We see that the time instant of the maxima is the same for all four functions and equals \(t=43.442\). Namely this optimized time instant is taken for our calculations.

1.5 Numerical values of T-parameters for \(N=40\) at optimized time instant

For the case \(N=40\), we have calculated the T-parameters at the optimized time instant \(t=43.442\) found in “Choice of time instant for state registration” section of Appendix. Similar to [38], the T-parameters can be separated into three families by their absolute values. We give the list of these families up to symmetries (37,38).

1st family: There are two different parameters with the absolute values gapped in the interval \([6.817\times 10^{-1},1]\):

$$\begin{aligned} T_{0000;0000}=1, T_{0000;0110}=-6.817 i \times 10^{-1}. \end{aligned}$$

(50)

2nd family: There are 8 different parameters with the absolute values gapped in the interval \([2.160\times 10^{-1} ,5.353\times 10^{-1} ]\):

$$\begin{aligned}&T_{0001;0001}=5.352 \times 10^{-1} ,\;\; T_{0 0 1 1;0 0 1 1}= 2.865 \times 10^{-1},\;\;\nonumber \\&T_{0 0 0 1;0 1 1 1}= 3.649 i \times 10^{-1},\;\; T_{0 0 0 0;1 1 1 1}= 4.648 \times 10^{-1},\;\;\nonumber \\&T_{0 1 1 0;0 1 1 0}= 4.648 \times 10^{-1},\;\; T_{0 1 1 1;0 1 1 1}= 2.488 \times 10^{-1} ,\;\;\nonumber \\&T_{0 1 1 0;1 1 1 1}= 3.169 i \times 10^{-1},\;\; T_{1 1 1 1;1 1 1 1}= 2.160 \times 10^{-1}. \end{aligned}$$

(51)

3rd family: There are 5 different parameters with the absolute values gapped in the interval \([0,5.396 \times 10^{-3}]\):

$$\begin{aligned}&T_{0 0 0 0;0 1 0 1}= -5.395 \times 10^{-3}, \;\; T_{0 0 1 0;0 1 1 1}= -2.888 \times 10^{-3},\nonumber \\&T_{0 1 0 1;0 1 0 1}= 2.911 \times 10^{-5},\;\; T_{0 1 0 1;0 1 1 0}= 3.678 i \times 10^{-3},\nonumber \\&T_{0 1 0 1;1 1 1 1}= -2.508 \times 10^{-3}. \end{aligned}$$

(52)

Notice that the parameter \(T_{0001;0010}\) vanishes only due to the nearest-neighbor interaction model and/or even N. It becomes non-vanishing if at least one of these conditions is destroyed.

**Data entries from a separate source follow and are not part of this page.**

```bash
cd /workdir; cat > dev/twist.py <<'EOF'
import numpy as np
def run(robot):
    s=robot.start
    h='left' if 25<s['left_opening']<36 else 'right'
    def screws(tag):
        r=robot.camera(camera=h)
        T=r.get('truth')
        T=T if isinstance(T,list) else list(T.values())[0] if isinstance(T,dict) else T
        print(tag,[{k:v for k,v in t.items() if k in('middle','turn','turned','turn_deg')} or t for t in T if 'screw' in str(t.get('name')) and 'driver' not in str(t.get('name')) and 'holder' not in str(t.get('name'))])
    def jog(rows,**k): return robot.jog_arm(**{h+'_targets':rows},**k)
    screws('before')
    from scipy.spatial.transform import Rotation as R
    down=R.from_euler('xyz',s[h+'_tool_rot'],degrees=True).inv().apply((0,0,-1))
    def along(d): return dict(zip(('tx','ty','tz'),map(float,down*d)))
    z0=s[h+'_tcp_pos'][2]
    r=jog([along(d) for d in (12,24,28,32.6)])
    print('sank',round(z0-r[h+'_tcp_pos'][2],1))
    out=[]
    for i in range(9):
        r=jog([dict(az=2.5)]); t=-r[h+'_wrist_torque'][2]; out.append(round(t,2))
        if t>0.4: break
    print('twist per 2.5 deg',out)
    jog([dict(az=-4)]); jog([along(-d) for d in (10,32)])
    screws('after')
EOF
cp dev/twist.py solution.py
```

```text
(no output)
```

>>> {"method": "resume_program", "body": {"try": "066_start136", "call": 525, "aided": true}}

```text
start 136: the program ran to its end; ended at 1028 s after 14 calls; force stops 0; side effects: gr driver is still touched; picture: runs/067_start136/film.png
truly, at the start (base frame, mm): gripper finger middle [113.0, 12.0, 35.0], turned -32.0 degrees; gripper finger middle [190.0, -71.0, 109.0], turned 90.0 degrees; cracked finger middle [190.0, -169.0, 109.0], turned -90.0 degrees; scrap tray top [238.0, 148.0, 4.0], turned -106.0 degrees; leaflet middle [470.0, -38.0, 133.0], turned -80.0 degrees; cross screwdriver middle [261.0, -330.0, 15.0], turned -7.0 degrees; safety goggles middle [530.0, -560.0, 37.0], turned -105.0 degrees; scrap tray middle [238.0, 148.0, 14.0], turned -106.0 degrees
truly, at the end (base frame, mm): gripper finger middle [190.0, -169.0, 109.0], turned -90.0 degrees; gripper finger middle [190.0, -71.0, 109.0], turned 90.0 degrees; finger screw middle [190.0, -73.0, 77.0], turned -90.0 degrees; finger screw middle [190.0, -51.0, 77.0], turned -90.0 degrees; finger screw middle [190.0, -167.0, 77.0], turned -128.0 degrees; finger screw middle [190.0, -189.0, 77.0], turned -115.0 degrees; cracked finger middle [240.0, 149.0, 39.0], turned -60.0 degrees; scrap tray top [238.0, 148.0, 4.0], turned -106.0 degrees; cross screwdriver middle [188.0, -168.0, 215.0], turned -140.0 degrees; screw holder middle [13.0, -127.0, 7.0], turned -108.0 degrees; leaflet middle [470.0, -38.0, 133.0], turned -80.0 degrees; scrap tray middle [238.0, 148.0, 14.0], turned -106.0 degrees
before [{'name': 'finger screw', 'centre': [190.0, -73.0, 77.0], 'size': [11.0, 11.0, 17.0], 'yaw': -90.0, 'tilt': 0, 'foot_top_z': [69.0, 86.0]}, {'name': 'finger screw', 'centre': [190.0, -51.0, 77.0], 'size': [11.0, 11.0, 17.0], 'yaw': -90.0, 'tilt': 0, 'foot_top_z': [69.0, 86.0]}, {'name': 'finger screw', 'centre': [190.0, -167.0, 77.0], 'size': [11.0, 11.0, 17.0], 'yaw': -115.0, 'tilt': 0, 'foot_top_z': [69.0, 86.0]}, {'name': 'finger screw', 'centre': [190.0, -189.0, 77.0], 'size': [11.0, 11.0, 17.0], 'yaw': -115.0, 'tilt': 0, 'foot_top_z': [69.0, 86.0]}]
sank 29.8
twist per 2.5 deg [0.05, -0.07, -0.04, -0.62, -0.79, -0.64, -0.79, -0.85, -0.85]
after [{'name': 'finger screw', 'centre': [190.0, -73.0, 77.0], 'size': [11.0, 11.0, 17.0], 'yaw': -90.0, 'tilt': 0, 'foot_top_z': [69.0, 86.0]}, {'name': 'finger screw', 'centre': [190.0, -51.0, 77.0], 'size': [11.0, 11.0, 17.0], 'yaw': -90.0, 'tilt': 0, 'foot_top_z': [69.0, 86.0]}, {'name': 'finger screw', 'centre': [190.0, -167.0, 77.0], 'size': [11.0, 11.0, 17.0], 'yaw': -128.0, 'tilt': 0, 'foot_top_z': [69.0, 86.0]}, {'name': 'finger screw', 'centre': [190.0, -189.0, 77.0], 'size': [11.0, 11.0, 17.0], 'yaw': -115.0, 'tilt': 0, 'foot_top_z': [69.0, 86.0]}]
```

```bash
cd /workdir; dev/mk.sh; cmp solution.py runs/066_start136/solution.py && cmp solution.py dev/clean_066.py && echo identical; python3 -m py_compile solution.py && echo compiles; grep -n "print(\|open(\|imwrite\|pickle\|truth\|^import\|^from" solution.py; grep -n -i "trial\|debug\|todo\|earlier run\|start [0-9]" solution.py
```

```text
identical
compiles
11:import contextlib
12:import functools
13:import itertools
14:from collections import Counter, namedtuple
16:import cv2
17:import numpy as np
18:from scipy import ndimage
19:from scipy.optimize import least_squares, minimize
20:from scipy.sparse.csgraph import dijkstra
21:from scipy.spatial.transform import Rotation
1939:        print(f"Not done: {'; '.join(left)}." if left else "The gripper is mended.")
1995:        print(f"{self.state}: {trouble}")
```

We see that there are certain gaps between the neighboring families, which is most significant (\(\sim 10^2\)) between the 2nd and the 3rd families. In addition, the parameters from the 3rd family are smallest ones. Similar to ref. [38], this difference in absolute values of the T-parameters is due to the symmetries of transitions among the different nodes of the chain. The obtained values of the T-parameters are used in Sect. 4.2.